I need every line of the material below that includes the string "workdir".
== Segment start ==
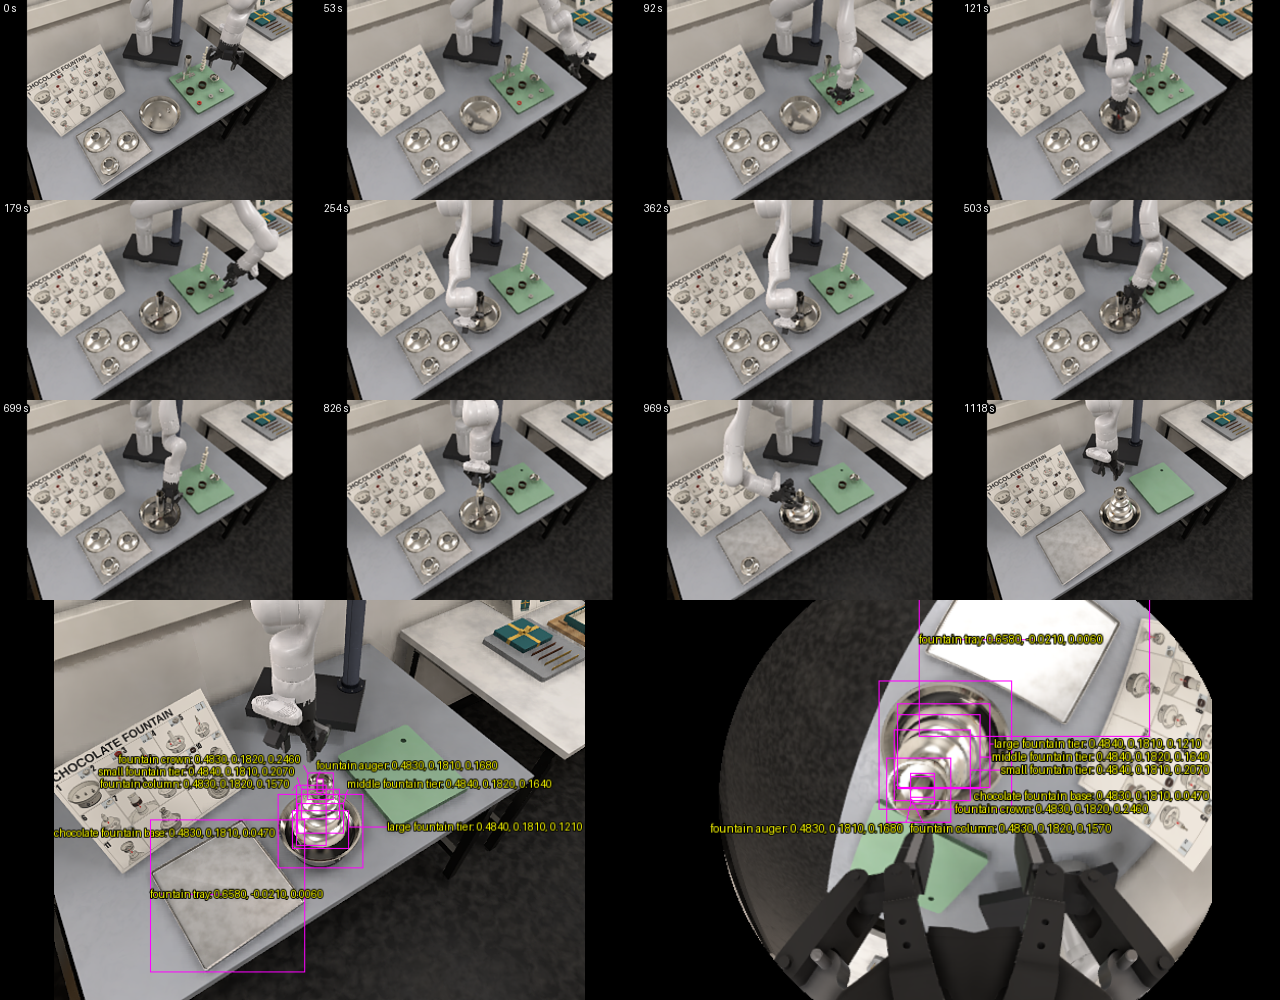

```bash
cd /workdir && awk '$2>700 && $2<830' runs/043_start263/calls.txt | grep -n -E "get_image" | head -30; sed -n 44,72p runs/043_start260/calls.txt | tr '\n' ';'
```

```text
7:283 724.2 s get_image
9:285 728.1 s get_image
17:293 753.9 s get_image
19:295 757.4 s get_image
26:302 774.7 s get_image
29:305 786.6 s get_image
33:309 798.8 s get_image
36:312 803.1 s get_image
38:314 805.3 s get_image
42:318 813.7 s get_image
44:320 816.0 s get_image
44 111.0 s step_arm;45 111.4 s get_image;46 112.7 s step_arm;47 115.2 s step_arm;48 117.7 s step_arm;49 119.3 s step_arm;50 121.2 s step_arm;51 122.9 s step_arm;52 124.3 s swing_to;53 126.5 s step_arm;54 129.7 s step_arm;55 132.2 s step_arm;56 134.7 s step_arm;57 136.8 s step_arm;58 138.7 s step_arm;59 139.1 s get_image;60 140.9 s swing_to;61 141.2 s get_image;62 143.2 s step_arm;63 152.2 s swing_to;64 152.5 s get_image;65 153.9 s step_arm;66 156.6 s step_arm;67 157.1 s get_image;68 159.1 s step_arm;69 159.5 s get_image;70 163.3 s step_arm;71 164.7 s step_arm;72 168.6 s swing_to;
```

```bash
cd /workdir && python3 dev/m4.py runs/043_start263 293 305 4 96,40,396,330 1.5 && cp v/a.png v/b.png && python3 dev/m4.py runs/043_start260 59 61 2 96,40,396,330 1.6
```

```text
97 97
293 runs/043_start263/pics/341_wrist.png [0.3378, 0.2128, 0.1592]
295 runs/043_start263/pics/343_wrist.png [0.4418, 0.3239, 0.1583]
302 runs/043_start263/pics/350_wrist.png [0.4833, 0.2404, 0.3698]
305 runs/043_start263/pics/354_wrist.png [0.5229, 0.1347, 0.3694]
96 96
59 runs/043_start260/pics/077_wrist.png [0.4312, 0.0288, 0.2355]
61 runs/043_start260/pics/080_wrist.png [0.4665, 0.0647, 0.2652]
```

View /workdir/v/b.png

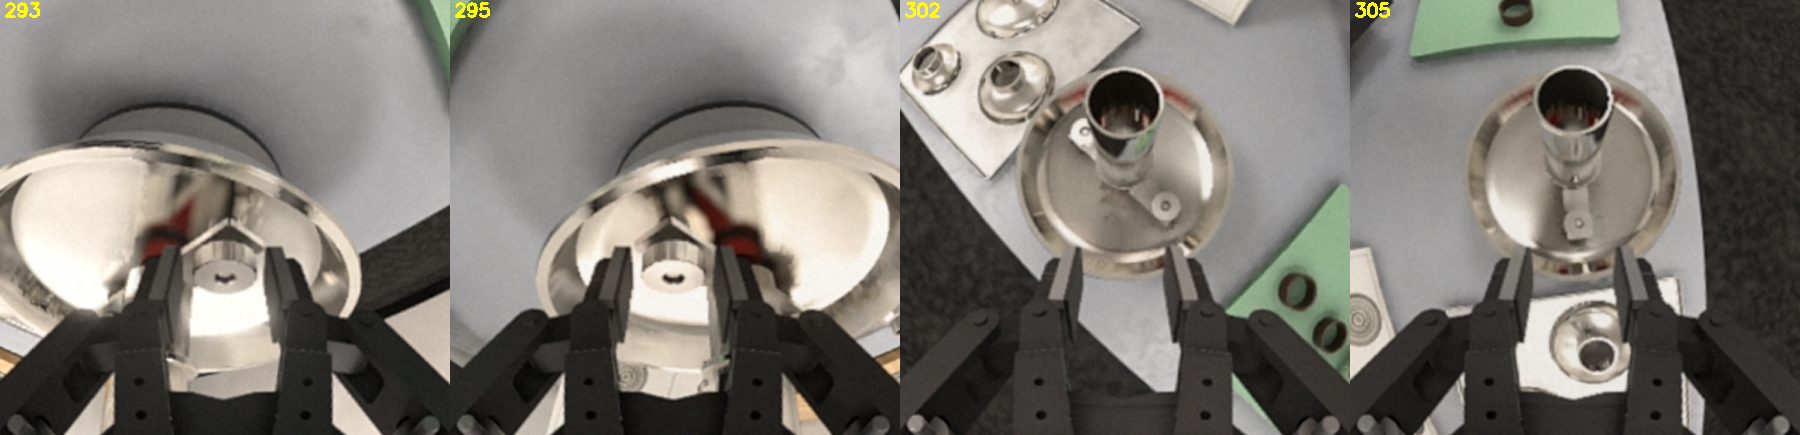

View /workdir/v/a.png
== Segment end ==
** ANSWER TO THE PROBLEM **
cd /workdir && awk '$2>700 && $2<830' runs/043_start263/calls.txt | grep -n -E "get_image" | head -30; sed -n 44,72p runs/043_start260/calls.txt | tr '\n' ';'
cd /workdir && python3 dev/m4.py runs/043_start263 293 305 4 96,40,396,330 1.5 && cp v/a.png v/b.png && python3 dev/m4.py runs/043_start260 59 61 2 96,40,396,330 1.6
View /workdir/v/b.png
View /workdir/v/a.png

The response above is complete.